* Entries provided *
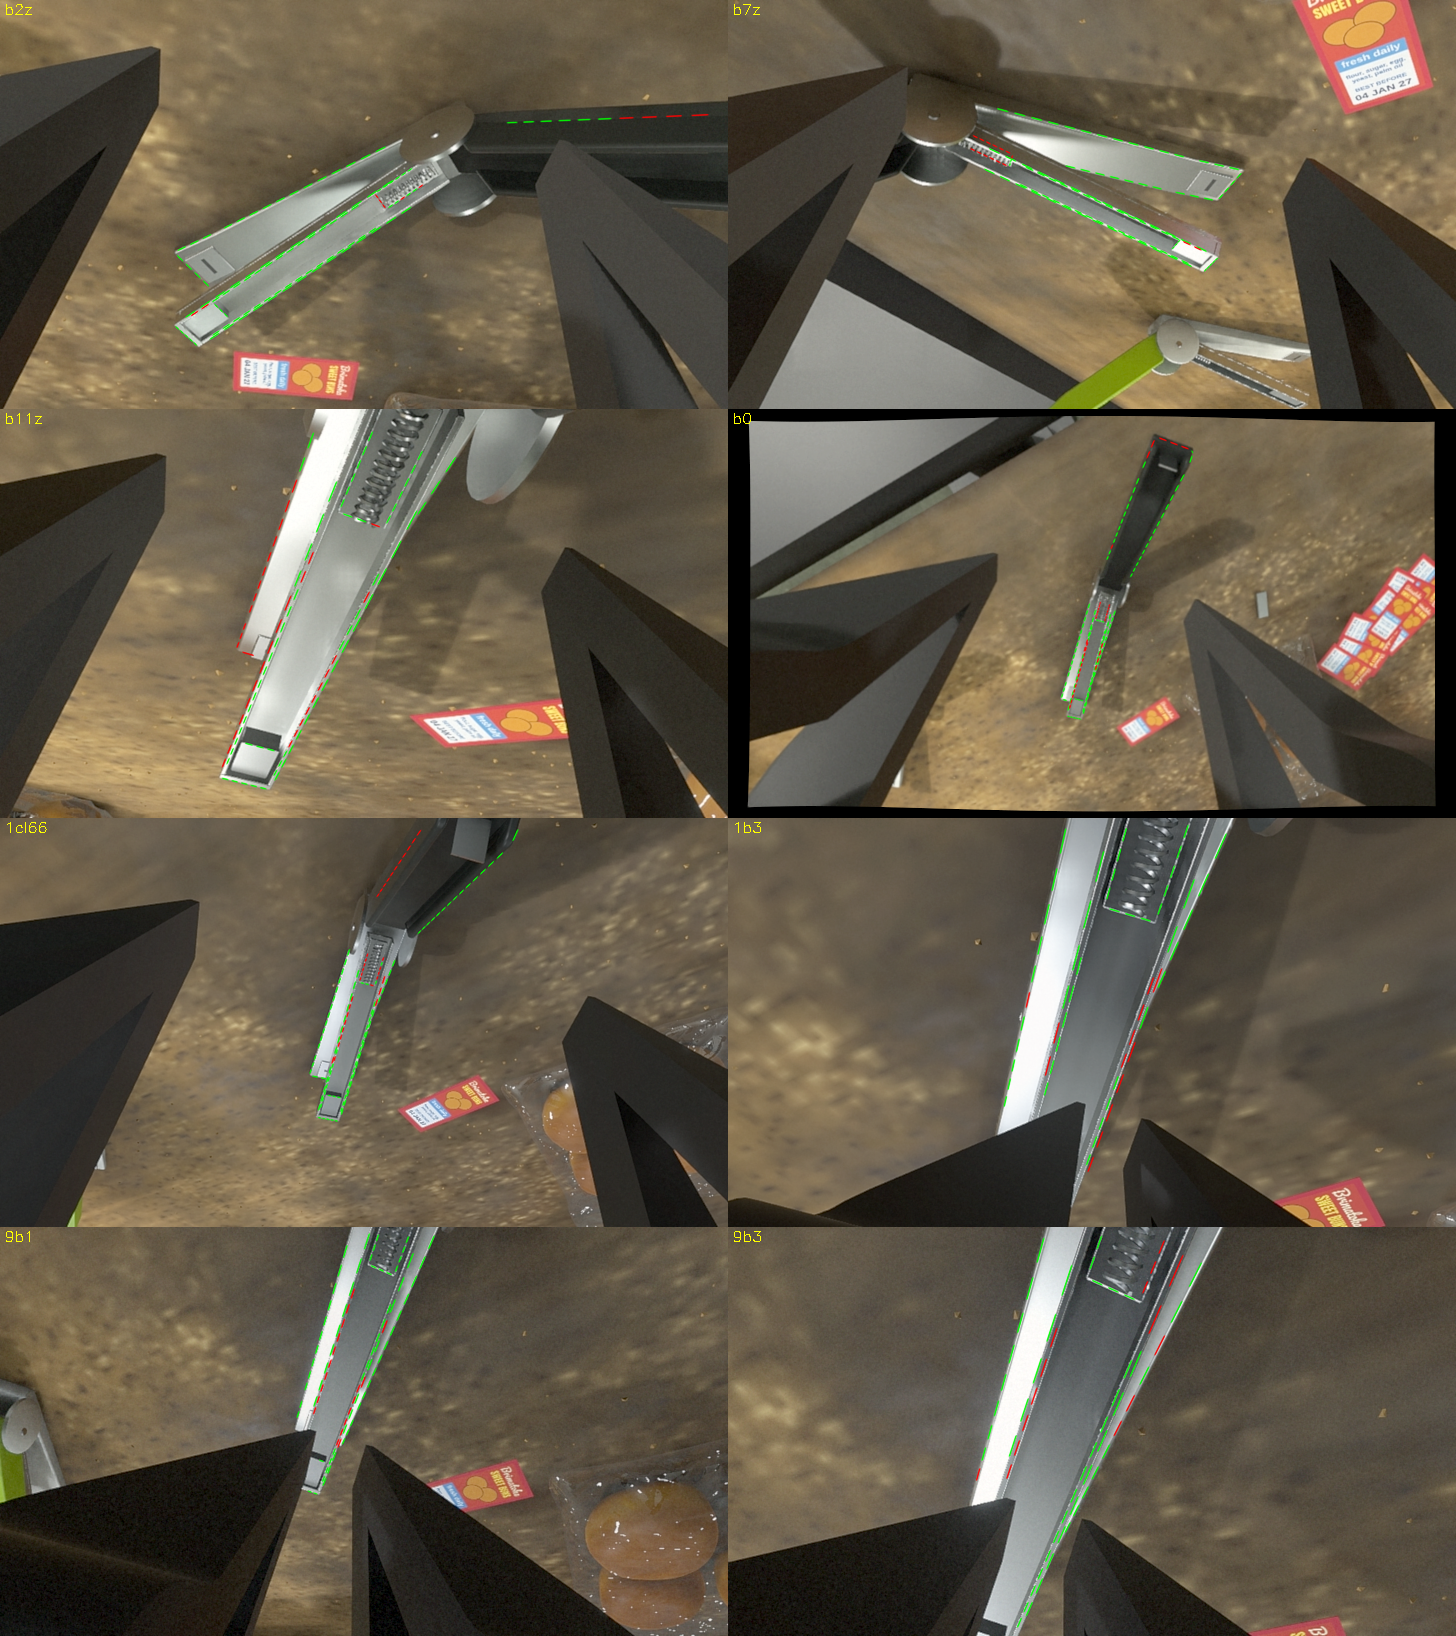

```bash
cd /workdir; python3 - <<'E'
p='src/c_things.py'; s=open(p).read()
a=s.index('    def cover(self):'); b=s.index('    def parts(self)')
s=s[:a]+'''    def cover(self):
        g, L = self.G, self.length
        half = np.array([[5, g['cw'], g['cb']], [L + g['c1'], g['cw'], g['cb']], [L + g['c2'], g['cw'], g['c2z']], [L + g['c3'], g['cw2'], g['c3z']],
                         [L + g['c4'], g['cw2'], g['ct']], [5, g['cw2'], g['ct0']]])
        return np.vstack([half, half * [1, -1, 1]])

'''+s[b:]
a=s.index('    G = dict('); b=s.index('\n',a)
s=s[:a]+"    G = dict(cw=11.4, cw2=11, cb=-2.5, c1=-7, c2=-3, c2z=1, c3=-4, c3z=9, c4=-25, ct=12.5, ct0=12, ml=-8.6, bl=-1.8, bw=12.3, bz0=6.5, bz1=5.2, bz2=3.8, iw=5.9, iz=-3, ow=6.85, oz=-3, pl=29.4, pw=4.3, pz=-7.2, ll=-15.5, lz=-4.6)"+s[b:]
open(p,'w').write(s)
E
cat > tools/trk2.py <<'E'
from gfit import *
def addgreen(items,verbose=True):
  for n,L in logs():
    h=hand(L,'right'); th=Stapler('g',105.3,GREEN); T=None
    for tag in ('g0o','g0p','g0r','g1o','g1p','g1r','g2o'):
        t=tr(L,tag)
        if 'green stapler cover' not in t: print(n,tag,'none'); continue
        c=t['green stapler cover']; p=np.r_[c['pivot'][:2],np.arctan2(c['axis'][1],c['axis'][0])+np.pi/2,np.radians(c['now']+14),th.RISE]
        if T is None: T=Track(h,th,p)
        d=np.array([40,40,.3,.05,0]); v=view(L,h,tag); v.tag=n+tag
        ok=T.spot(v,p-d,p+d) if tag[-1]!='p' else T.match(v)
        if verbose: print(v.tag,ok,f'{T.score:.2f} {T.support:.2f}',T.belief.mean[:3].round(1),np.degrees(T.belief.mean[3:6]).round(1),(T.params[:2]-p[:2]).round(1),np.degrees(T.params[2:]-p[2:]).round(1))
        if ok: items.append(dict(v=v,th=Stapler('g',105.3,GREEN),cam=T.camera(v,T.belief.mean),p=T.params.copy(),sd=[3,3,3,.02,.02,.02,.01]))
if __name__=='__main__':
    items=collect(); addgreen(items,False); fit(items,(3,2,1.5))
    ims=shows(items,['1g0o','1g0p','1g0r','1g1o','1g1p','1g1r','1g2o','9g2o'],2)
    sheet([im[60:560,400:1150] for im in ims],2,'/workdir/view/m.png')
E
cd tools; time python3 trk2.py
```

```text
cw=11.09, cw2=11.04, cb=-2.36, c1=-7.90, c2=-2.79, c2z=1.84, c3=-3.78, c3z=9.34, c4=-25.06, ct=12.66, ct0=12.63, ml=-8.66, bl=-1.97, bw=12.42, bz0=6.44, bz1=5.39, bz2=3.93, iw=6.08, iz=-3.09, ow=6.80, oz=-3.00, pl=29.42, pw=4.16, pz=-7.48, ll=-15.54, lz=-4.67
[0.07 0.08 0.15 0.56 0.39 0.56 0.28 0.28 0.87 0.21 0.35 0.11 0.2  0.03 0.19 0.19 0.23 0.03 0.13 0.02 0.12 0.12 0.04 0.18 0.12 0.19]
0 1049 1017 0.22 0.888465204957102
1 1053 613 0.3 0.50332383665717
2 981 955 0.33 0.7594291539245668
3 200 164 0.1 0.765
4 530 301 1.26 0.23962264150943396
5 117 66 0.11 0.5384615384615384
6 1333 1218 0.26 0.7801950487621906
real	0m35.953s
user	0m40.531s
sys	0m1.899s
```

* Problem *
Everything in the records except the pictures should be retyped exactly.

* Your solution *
```bash
cd /workdir; python3 - <<'E'
p='src/c_things.py'; s=open(p).read()
a=s.index('    def cover(self):'); b=s.index('    def parts(self)')
s=s[:a]+'''    def cover(self):
        g, L = self.G, self.length
        half = np.array([[5, g['cw'], g['cb']], [L + g['c1'], g['cw'], g['cb']], [L + g['c2'], g['cw'], g['c2z']], [L + g['c3'], g['cw2'], g['c3z']],
                         [L + g['c4'], g['cw2'], g['ct']], [5, g['cw2'], g['ct0']]])
        return np.vstack([half, half * [1, -1, 1]])

'''+s[b:]
a=s.index('    G = dict('); b=s.index('\n',a)
s=s[:a]+"    G = dict(cw=11.4, cw2=11, cb=-2.5, c1=-7, c2=-3, c2z=1, c3=-4, c3z=9, c4=-25, ct=12.5, ct0=12, ml=-8.6, bl=-1.8, bw=12.3, bz0=6.5, bz1=5.2, bz2=3.8, iw=5.9, iz=-3, ow=6.85, oz=-3, pl=29.4, pw=4.3, pz=-7.2, ll=-15.5, lz=-4.6)"+s[b:]
open(p,'w').write(s)
E
cat > tools/trk2.py <<'E'
from gfit import *
def addgreen(items,verbose=True):
  for n,L in logs():
    h=hand(L,'right'); th=Stapler('g',105.3,GREEN); T=None
    for tag in ('g0o','g0p','g0r','g1o','g1p','g1r','g2o'):
        t=tr(L,tag)
        if 'green stapler cover' not in t: print(n,tag,'none'); continue
        c=t['green stapler cover']; p=np.r_[c['pivot'][:2],np.arctan2(c['axis'][1],c['axis'][0])+np.pi/2,np.radians(c['now']+14),th.RISE]
        if T is None: T=Track(h,th,p)
        d=np.array([40,40,.3,.05,0]); v=view(L,h,tag); v.tag=n+tag
        ok=T.spot(v,p-d,p+d) if tag[-1]!='p' else T.match(v)
        if verbose: print(v.tag,ok,f'{T.score:.2f} {T.support:.2f}',T.belief.mean[:3].round(1),np.degrees(T.belief.mean[3:6]).round(1),(T.params[:2]-p[:2]).round(1),np.degrees(T.params[2:]-p[2:]).round(1))
        if ok: items.append(dict(v=v,th=Stapler('g',105.3,GREEN),cam=T.camera(v,T.belief.mean),p=T.params.copy(),sd=[3,3,3,.02,.02,.02,.01]))
if __name__=='__main__':
    items=collect(); addgreen(items,False); fit(items,(3,2,1.5))
    ims=shows(items,['1g0o','1g0p','1g0r','1g1o','1g1p','1g1r','1g2o','9g2o'],2)
    sheet([im[60:560,400:1150] for im in ims],2,'/workdir/view/m.png')
E
cd tools; time python3 trk2.py
```

```text
cw=11.09, cw2=11.04, cb=-2.36, c1=-7.90, c2=-2.79, c2z=1.84, c3=-3.78, c3z=9.34, c4=-25.06, ct=12.66, ct0=12.63, ml=-8.66, bl=-1.97, bw=12.42, bz0=6.44, bz1=5.39, bz2=3.93, iw=6.08, iz=-3.09, ow=6.80, oz=-3.00, pl=29.42, pw=4.16, pz=-7.48, ll=-15.54, lz=-4.67
[0.07 0.08 0.15 0.56 0.39 0.56 0.28 0.28 0.87 0.21 0.35 0.11 0.2  0.03 0.19 0.19 0.23 0.03 0.13 0.02 0.12 0.12 0.04 0.18 0.12 0.19]
0 1049 1017 0.22 0.888465204957102
1 1053 613 0.3 0.50332383665717
2 981 955 0.33 0.7594291539245668
3 200 164 0.1 0.765
4 530 301 1.26 0.23962264150943396
5 117 66 0.11 0.5384615384615384
6 1333 1218 0.26 0.7801950487621906
real	0m35.953s
user	0m40.531s
sys	0m1.899s
```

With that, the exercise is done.